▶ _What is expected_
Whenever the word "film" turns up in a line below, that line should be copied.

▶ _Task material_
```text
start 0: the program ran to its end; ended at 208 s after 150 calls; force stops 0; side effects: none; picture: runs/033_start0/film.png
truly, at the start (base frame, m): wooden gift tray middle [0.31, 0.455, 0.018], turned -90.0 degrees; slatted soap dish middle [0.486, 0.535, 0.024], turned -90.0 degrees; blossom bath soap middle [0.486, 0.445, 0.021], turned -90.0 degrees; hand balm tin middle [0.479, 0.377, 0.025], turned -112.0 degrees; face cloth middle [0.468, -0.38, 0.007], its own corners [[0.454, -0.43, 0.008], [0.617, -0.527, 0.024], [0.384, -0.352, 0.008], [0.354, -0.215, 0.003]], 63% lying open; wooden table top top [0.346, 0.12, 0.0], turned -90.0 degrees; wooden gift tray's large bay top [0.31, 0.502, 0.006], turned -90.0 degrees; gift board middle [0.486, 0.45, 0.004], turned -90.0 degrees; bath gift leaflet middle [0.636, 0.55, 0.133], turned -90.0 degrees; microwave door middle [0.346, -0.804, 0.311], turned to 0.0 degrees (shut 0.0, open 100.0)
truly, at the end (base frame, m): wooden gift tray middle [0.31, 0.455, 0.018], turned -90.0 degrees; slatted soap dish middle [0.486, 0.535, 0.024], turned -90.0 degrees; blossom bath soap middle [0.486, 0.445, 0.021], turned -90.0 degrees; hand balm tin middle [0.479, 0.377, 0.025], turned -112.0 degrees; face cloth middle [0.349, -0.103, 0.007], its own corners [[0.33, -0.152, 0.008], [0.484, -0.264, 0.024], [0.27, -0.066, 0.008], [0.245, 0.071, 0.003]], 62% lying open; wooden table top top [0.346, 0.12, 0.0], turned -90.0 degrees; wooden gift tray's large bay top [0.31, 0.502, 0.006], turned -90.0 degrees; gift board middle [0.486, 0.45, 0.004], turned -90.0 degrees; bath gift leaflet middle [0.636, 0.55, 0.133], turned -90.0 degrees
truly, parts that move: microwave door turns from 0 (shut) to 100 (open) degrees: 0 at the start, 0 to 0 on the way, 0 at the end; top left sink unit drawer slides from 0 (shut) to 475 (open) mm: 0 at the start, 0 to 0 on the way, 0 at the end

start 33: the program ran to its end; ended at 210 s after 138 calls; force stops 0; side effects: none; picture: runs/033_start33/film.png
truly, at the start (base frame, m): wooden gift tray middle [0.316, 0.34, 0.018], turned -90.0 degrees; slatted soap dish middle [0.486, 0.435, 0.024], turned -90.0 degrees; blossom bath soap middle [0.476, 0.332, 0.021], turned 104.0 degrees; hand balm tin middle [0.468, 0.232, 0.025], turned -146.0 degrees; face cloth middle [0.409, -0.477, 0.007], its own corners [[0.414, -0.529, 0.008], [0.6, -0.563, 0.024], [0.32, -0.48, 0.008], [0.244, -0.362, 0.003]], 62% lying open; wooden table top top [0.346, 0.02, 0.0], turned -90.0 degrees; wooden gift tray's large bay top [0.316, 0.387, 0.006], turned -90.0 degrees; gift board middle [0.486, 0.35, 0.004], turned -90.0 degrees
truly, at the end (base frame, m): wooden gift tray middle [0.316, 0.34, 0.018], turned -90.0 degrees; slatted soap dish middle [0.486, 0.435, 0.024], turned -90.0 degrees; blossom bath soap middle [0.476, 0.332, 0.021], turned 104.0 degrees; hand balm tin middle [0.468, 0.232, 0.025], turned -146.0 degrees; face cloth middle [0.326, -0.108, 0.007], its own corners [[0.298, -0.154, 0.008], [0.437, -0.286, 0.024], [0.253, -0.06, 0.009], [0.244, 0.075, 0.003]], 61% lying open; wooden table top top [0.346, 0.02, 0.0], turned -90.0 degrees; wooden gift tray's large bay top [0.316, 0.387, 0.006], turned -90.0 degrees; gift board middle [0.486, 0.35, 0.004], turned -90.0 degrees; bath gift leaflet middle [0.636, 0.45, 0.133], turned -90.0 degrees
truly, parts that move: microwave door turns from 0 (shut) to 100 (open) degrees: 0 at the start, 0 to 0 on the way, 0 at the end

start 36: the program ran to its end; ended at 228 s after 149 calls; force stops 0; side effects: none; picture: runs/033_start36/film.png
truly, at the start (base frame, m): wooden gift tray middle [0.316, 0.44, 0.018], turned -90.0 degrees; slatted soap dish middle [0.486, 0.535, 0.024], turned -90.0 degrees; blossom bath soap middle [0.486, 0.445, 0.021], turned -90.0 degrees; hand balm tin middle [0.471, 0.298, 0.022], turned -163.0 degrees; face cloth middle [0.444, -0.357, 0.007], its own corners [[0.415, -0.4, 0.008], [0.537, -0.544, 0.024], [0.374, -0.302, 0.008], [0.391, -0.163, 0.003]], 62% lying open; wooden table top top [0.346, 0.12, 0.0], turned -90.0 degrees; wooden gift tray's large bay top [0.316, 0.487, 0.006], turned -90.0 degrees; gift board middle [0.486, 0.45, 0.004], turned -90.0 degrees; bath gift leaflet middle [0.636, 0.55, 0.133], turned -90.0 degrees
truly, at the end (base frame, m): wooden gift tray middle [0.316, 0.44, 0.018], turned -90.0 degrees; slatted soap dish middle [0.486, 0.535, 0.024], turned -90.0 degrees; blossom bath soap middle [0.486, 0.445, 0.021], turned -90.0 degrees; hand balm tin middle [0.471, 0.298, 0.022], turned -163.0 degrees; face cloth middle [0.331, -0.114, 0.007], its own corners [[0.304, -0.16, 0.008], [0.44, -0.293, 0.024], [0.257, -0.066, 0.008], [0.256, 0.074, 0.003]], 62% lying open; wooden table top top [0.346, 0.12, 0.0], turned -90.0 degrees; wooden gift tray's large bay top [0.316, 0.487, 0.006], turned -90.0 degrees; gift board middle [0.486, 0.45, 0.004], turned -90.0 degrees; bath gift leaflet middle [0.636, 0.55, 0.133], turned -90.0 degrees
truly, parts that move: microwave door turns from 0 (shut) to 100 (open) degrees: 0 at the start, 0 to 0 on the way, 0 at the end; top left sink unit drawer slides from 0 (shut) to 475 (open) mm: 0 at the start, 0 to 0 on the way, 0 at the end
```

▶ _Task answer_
start 0: the program ran to its end; ended at 208 s after 150 calls; force stops 0; side effects: none; picture: runs/033_start0/film.png
start 33: the program ran to its end; ended at 210 s after 138 calls; force stops 0; side effects: none; picture: runs/033_start33/film.png
start 36: the program ran to its end; ended at 228 s after 149 calls; force stops 0; side effects: none; picture: runs/033_start36/film.png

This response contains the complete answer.